Quando diagnosticado no início, o tratamento do câncer de pênis pode ser feito através de medicação. No entanto, o receio comum dos homens em buscar por atendimento médico com frequência aumenta o risco de a doença ser diagnosticada em um estado mais avançado — onde o tratamento mais indicado vai da amputação parcial à total.

“Há vários graus de tratamento. Podemos tratar lesões iniciais, pré-cancerígenas, com medicação. E quando ela progride, é possível ressecar só a lesão, mantendo a função peniana, ou em casos mais avançados, ressecar parte do corpo ou da glande peniana. Em casos extremos, com o avanço da doença, a ressecção total do órgão”, explica o médico especialista. 

Fator de risco: falta de limpeza

Não há relação genética para o surgimento do câncer de pênis, conforme explica Jônatas Luiz Pereira, médico urologista, especialista em uro-oncologia do hospital Erasto Gaertner, mas um grande fator ambiental, especialmente relacionado à limpeza.

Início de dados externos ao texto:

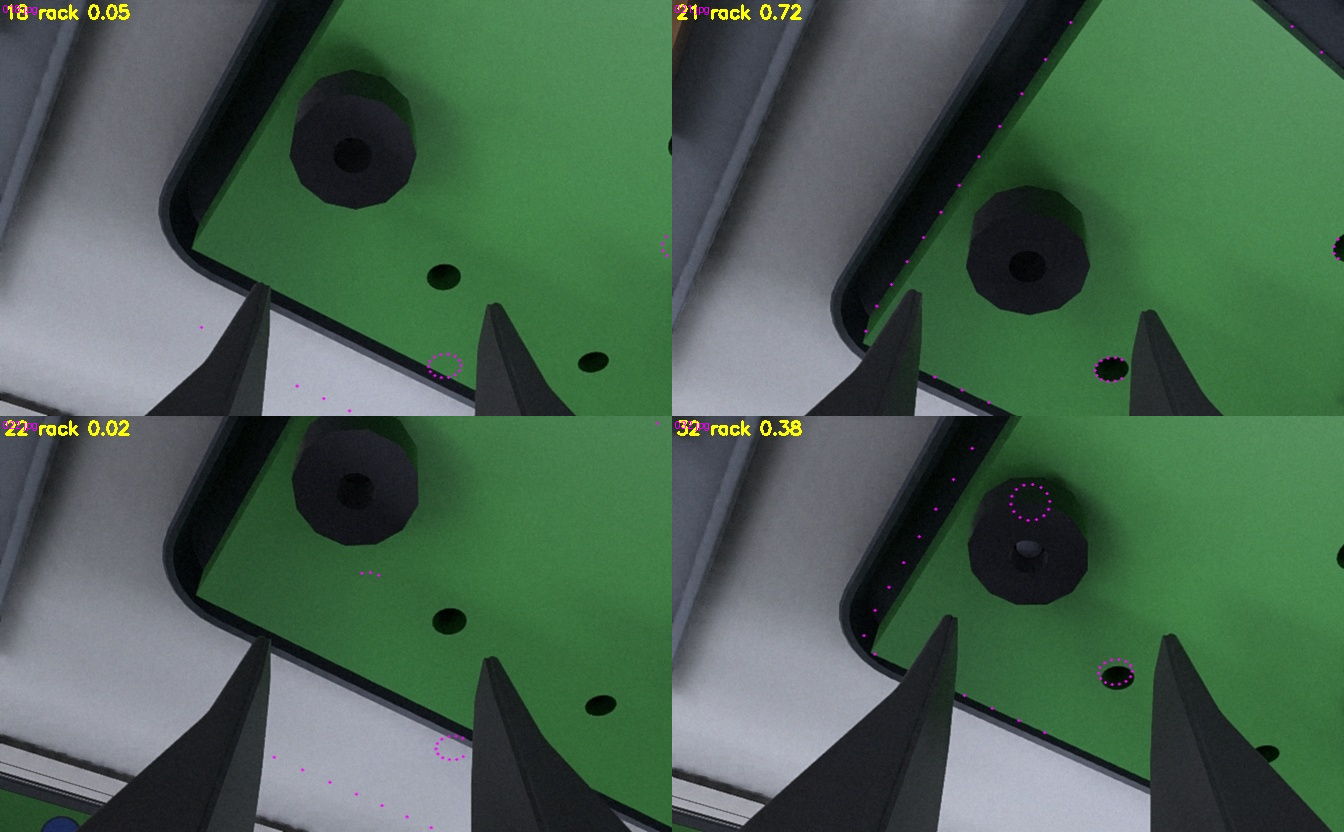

Uma vez exposto ao risco, o homem precisa ficar atento a alguns sinais importantes que podem indicar a neoplasia, como o surgimento de feridas crônicas no pênis.

“Uma ferida crônica que não cicatriza, que eventualmente pode crescer, desenvolver pelo pênis mesmo. Dependendo do estágio da doença, da fase em que se encontra, o tratamento vai ser cirúrgico. Há tratamento radioativo, que seria um tratamento mais conservador do órgão, mas existem os mais avançados, como a penectomia (amputação) total ou parcial”, reforça Pereira.

Em outros países, a maior incidência da neoplasia está na Índia, conforme dados da SBU, com 3,32 casos para cada 100 mil habitantes. A menor incidência está entre os judeus nascidos em Israel — os homens circuncidados têm risco menor de desenvolver a doença, visto que não há prepúcio para armazenar sujeiras.